Flüchtlinge in der EU: Deutschland bleibt Spitzenreiter
Zwei Drittel aller Anträge in den EU-Staaten wurden 2016 in Deutschland eingereicht. Bis Flüchtlinge ihre Dokumente abgeben, vergeht viel Zeit.
Die von Eurostat veröffentlichen Antragszahlen sagen nichts darüber aus, wie viele Menschen Asyl bekommen. Sie zeigen aber eine extreme Ungleichverteilung. 16 von 28 EU-Staaten haben weniger als je ein Prozent aller Anträge zu verzeichnen. Darunter sind, ähnlich wie in den Vorjahren, neun osteuropäische Staaten.
Österreich und Ungarn entledigten sich des Problems: Nachdem die beiden Länder die Grenze nach Slowenien beziehungsweise Serbien schlossen, gingen die Anträge zwischen dem ersten und dritten Quartal 2016 um jeweils rund 40 Prozent zurück. In den Nachbarländern stiegen die – bis dahin extrem niedrigen – Zahlen danach an: In Bulgarien um 57 Prozent, in Rumänien um 107 Prozent, in Kroatien gar um 172 Prozent.
In Südeuropa machten sich die Verfahrensänderungen bemerkbar, die die EU hier durchgesetzt hat. Dazu gehört vor allem die Einrichtung der „Hotspots“ genannten Registrierungszentren, in die alle Ankommenden zur biometrischen Registrierung gebracht werden, sowie die Internierung der Flüchtlinge auf den Ägäis-Inseln. Dies hat offenbar die Zahl jener Flüchtlinge gesenkt, die versuchen, die Dublin-Regelung zu umgehen, und vor einer aussichtslosen Antragstellung in Griechenland in andere EU-Staaten weiterziehen.
So stieg die Zahl der Anträge in Griechenland zwischen dem ersten und dritten Quartal 2016 um 139 Prozent. Auch in Italien richtete die EU Hotspots ein, dazu kam ein starker Anstieg der Flüchtlingszahlen im zentralen Mittelmeer. Hier stieg die Zahl der Asylanträge um etwas mehr als die Hälfte, bis September waren es 83.940, Platz zwei hinter Deutschland.
Hierzulande sind die hohen Zahlen dadurch zu erklären, dass sehr viele Flüchtlinge, die 2015 ankamen, lange warten mussten, um beim überlasteten Bamf ihren Asylantrag abzugeben. Dies führte zu der vermeintlich paradoxen Situation, dass die Zahl der neu in Deutschland ankommenden Flüchtlinge stark zurückgeht, die der Asylanträge aber steigt.

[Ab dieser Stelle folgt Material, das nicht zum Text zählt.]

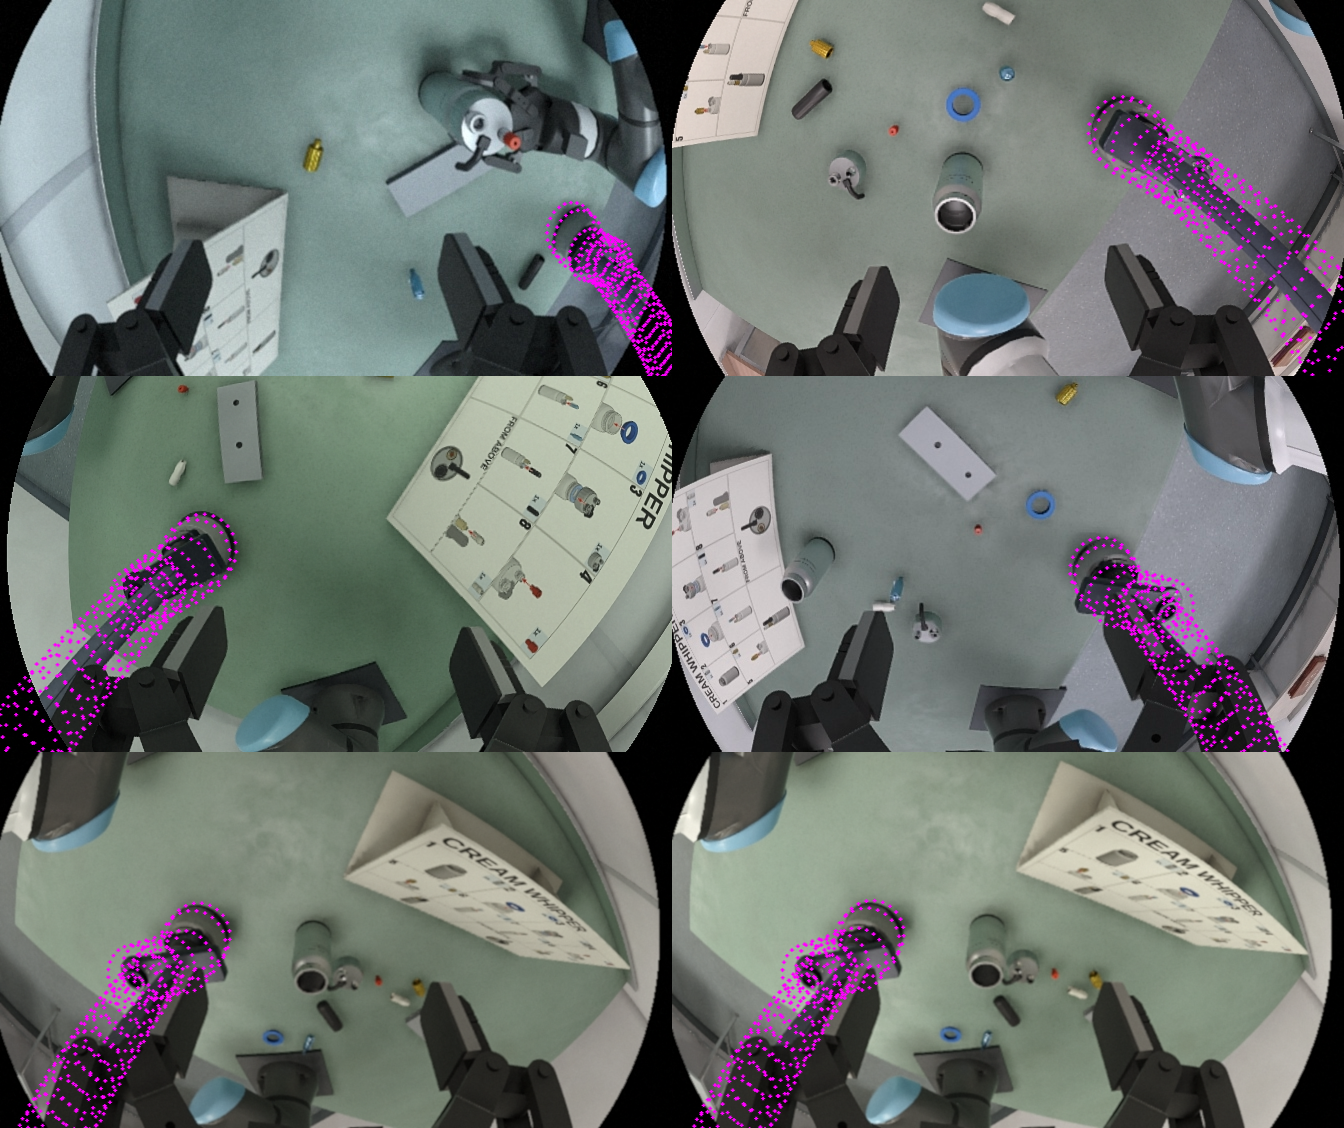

Bis Ende November kamen nach Schätzungen der Bundespolizei rund 200.000 Menschen. Im November gab es wegen Schutzsuchenden aus der Türkei erstmals wieder einen leichten Anstieg. Nachdem zuvor monatlich rund 15.000 Ankommende gezählt wurden, waren es im November rund 17.000.